Данька кое-как сел: мешало, что руки и ноги были связаны, – и снова чуть не упал, когда прямо напротив его глаз вдруг замерцали два лихорадочно блестевших глаза. Словно дикий зверь глянул в упор из темноты! Жутко стало, он отпрянул.
– Меня бояться не стоит, сеньор, – слабо выдохнул лежавший на топчане человек. – Я такой же пленник этой суки, как и вы.
Данька мимолетно поджал губы: грубостей он не терпел, особенно по отношению к женщинам. Затем вспомнил ту, о ком шла речь, и зло подумал, что это – самое подходящее для нее название! Еще и похлеще сказать можно!
Однако как же странно выговаривает слова этот человек! Вроде бы и чисто по-русски, а… словно бы ветерок легкий пролетает меж словами. Иноземец, что ли? И это диковинное словечко – сеньор… Что оно значит? Может, незнакомец думает, что Даньку так зовут? Может, он принимает Даньку за кого-то другого?
– Как вы умудрились угодить к ней в лапы? – продолжал незнакомец. – Неужели прельстились ее прелестями?
– Да я ее небось и не разглядел толком-то, – буркнул Данька, вспоминая, как серебрились под луной растрепанные косы, мелькали ноги под высоко поднятым сарафаном. – Она мне жизнь спасла – сначала. А потом заманила сюда. Я думал, спрятать хочет…
– Я тоже когда-то так думал, – пробормотал незнакомец рассеянно, как вдруг встрепенулся: – Жизнь спасла, говорите? Похоже, это вошло в привычку у нашей безумной сластолюбицы! И как же это произошло, если не секрет? Где?
– Здесь, в деревне, где же еще, – неохотно буркнул Данька. – Я остановился на ночлег в одном доме, ночью на меня напали, ну, спрыгнул во двор, а там куча народу навалилась, я бежать, думал, уже конец мне, да тут эта девка откуда ни возьмись, завела в какие-то заросли, потом сюда, ну и вот…

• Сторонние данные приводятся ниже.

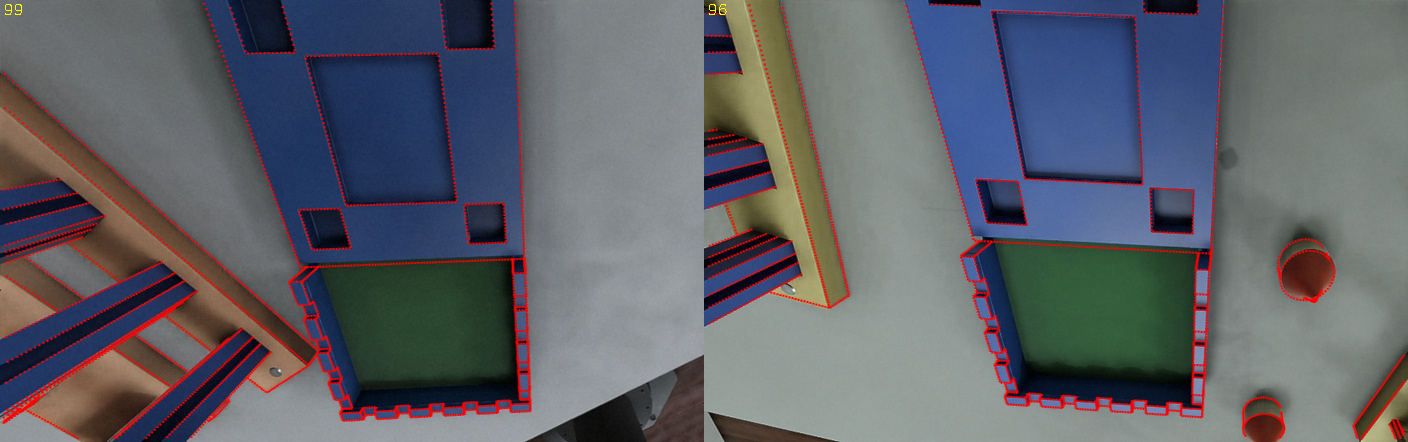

Он нарочно частил, избегая подробностей, однако незнакомец, кажется, обладал умением слышать недосказанное:
– Во имя неба! Неужели и вы стали жертвой толстого, рыжеволосого туземца и его приспешника, обладателя головы, которая напоминает приплюснутую дыню?!
– Огурец, – возразил Данька. – Семенной огурец, с толстой, потрескавшейся кожурой, уже перезрелый и сморщившийся.
Незнакомец некоторое время размышлял, потом слабо усмехнулся:
– Вы правы! Как огородник, вы, конечно, более опытны, сеньор… Как вы полагаете, может быть, мы забудем об условностях, согласно которым два идальго должны быть представлены друг другу неким высокочтимым патроном, и, применясь к нашим необычным обстоятельствам, представимся друг другу сами? Это не очень претит вам, сударь?
Строй речи этого человека, самый звук голоса необычайно нравились Даньке. Эх, если бы и он мог выражаться столь же изысканно и витиевато! Должно быть, перед ним человек благородного происхождения, какой-нибудь родовитый иноземный боярин, попавший в опасную, жуткую переделку. Каковы же причины этого? Ну, каковы бы они ни были, они не ужаснее тех, из-за которых оказался в Лужках Данька…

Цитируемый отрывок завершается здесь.